American jockey (1891–1971)

Roscoe Tarleton Goose (January 21, 1891 - June 11, 1971) was an American jockey in Thoroughbred racing who was one of the inaugural class of inductees in the Kentucky Athletic Hall of Fame.

==Life and career==
Born near Louisville, Kentucky, Roscoe Goose won a number of races, the most important of which came in 1913 when he captured the Kentucky Derby with the colt, Donerail. Sent off at 91:1 odds, Roscoe Goose stunned racing fans with a win that returned backers $184.90 for a $2 wager, a Derby record which still stands. Dubbed The Golden Goose, when his career as a jockey came to an end he remained in the Thoroughbred racing industry as a trainer and an owner. In 1928, he was the leading trainer at Arlington Park in Chicago and in 1931 was training at Ellis Park Race Course in Henderson, Kentucky. In 1940 he was back at Chicago's Arlington Park where he trained the winner of the Arlington-Washington Lassie Stakes.

Roscoe Goose also acted as an adviser to buyers of horses and served as president of the Kentucky Thoroughbred Breeders Association for three years. Success in racing and wise management of his money made him a very wealthy man. In 1974, author Earl Ruby, with an introduction by U.S. Racing Hall of Fame inductee Eddie Arcaro, told his life story in a book titled The Golden Goose; story of the jockey who won the most stunning Kentucky Derby and then became a millionaire

In 1963, Roscoe Goose was one of the inaugural class of inductees in the Kentucky Athletic Hall of Fame. He is honored with an engraved bronze plaque on display at the Kentucky Exposition Center's Freedom Hall in Louisville.

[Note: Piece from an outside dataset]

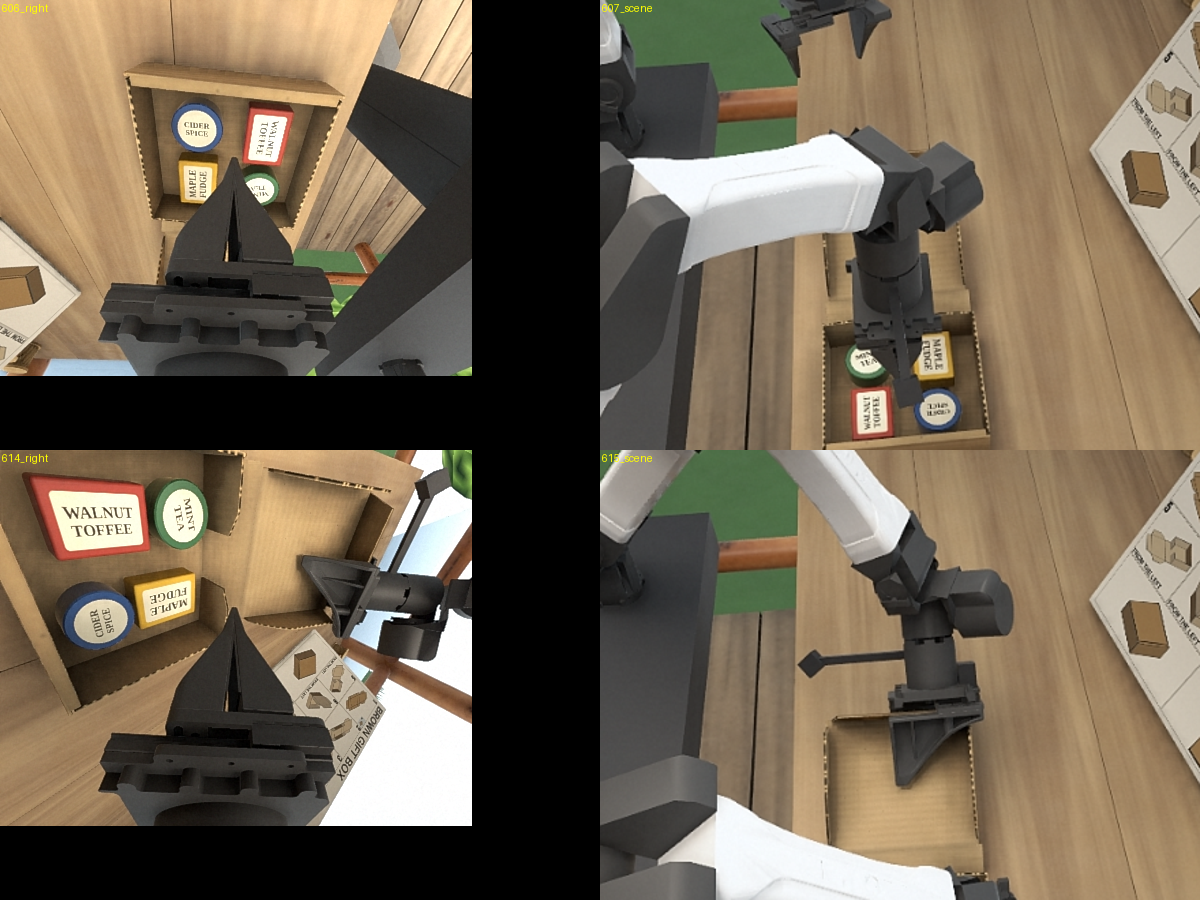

==Roscoe Goose and Jimmy Winkfield==

In his 2004 book Wink: The Incredible Life and Epic Journey of Jimmy Winkfield, author Ed Hotaling wrote of an incident involving Roscoe Goose at one of the events leading up to the May 6, 1961 running of the Kentucky Derby. Told to the author by Jimmy Winkfield's son, the story was part of publisher McGraw-Hill's press release and has been repeated in numerous publications. The book recounts what happened when Winkfield, an African-American jockey and two-time winner of the Derby who was inducted in the U.S. Racing Hall of Fame, was an invited guest at the National Turfwriters Association banquet held at Louisville's historic Brown Hotel. On his arrival, Winkfield and his daughter Liliane were denied entrance through the front door of the then-still segregated hotel. Decades earlier, prejudice had forced Winkfield out of American racing and he had had to seek work and a new life in Europe. Now, the seventy-nine-year-old Winkfield stood his ground and requested they be allowed in. They were eventually admitted but received the cold shoulder from everyone and were left to sit alone at their table. However, when Roscoe Goose recognized who it was, the white millionaire came over and spent time at their table. Included in Ed Hotaling's book is one of the last public photos ever taken of Jimmy Winkfield showing him and Roscoe Goose sitting together at the ensuing running of the Kentucky Derby.

==Family, death and legacy==
Goose's brother Carl was also a jockey who won the 1913 Kentucky Oaks but shortly after died at age 22 in a racing accident on October 15, 1915, at Latonia Race Track.

Roscoe Goose died in Louisville, Kentucky in 1971 at the age of 80. His former home is on the National Register of Historic Places. He is buried in Louisville's Cave Hill Cemetery.

The 2006 single "Roscoe" by American indie folk band Midlake makes a titular and lyrical reference to Goose, further elaborated upon in the lyric "been born in 1891".